All of the facilities in the world that produce molybdenum-99 (Mo-99) are now using low-enriched uranium (LEU) targets instead of proliferation-sensitive highly-enriched uranium (HEU) targets. Belgium’s National Institute of Radioelements (IRE) medical isotope production facility was the last facility to convert to LEU.
     Mo-99 is the most widely used radioisotope in nuclear medicine for diagnosis.
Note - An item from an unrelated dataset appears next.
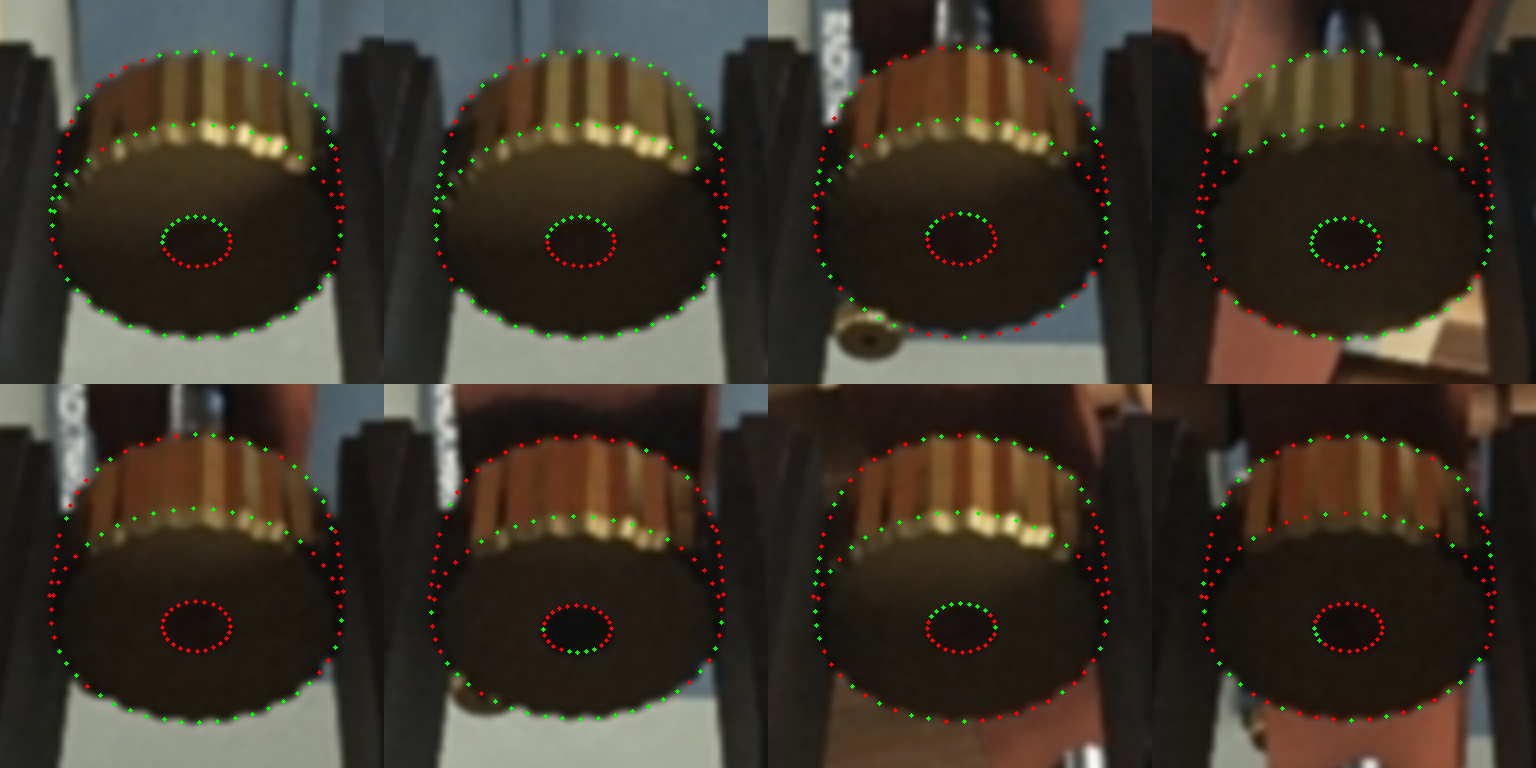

Historically, it was usually produced by irradiating HEU in nuclear reactors and then processing the irradiated materials to extract the Mo-99. This is seen as a serious nuclear proliferation risk.
     A commitment was made at the 2012 National Security Summit for the U.S. Department of Energy’s National Nuclear Security Administration (NNSA) to provide financial and technical assistance to global producers of Mo-99 for the conversion from HEU to LEU targets. Such conversions were technically complex. They required qualification of new LEU  target for irradiation in nuclear reactors, modifications of specialized equipment for processing irradiated target, and extensive reviews from both nuclear safety and medical regulators.
     South Africa’s NTP Radioisotopes converted to LEU targets in 2017 and the Netherlands’ Curium converted in 2018 with the assistance of the NNSA.  Australian Nuclear Science and Technology Organization is the fourth largest Mo-99 producer in the world. It has always used LEU targets.
     The IRE is the world’s leading producer of Mo-99. Preliminary consultations between the IRE and the Belgian nuclear regulator, the Federal Agency for Nuclear Control (FANC), on the conversion from HEU to LEU targets began in 2015. The IRE requested in July of 2016 to change its licensing conditions to enable the switch. On the 24th of October 2017, the permit for the development of production with LEU targets was granted by Royal Decree. FANC and its technical subsidiary Bel V approved the beginning of Mo-99 production with LEU targets on the 14th of April 2020. The first batch of Mo-99 utilizing with LEU targets was produced in May of 2020.
    In February of 2021, IRE announced that its first commercial deliveries of iodine-131 (I-131) based on the irradiation of LEU targets had begun. I-131 is used for therapeutic purposes. IRE recently announced that it had completed conversion of its production process to LEU targets. This ended the global civilian use of HEU targets for the production of medical isotopes.
     IRE said, “This complete conversion to a LEU process represents the culmination of years of work and collaboration between the R&D, production, safety, quality assurance and regulatory teams of IRE around an entirely new industrial process for supplying Mo-99 and I-131 to healthcare professionals, without impacting the site’s production capacity. This outcome would not have been possible either, without the upstream collaboration of the research reactors which irradiate the uranium targets, but also downstream thanks to IRE customers who had to modify the application files of their Mo-99 and I-131-based drugs and have them approved.”
     Erich Kollegger is the CEO of IRE. He said, “IRE will continue to innovate in order to contribute even better to saving lives thanks to nuclear medicine applications, while increasing the safety of our processes and our facilities.”
     Jill Hruby is an NNSA Administrator. She said, “For decades, access to life-saving medical isotopes depended on the shipment of proliferation-sensitive nuclear material across continents. With IRE’s production facility converted to LEU, all major producers across the Mo-99 industry can perform their vital work without HEU targets.”
     NNSA is also assisting research reactor operators to convert from HEU to LEU fuel. Some of these reactors provide irradiation services for Mo-99 production. There are six research reactors in the world with a major role in Mo-99 production. Five of them now use LEU fuel. Belgium’s BR2 research reactor is the sixth and it is expected to convert to LEU fuel in 2026. LEU test assemblies are currently being irradiated in the BR2 reactor. This is the final major technical step towards conversion.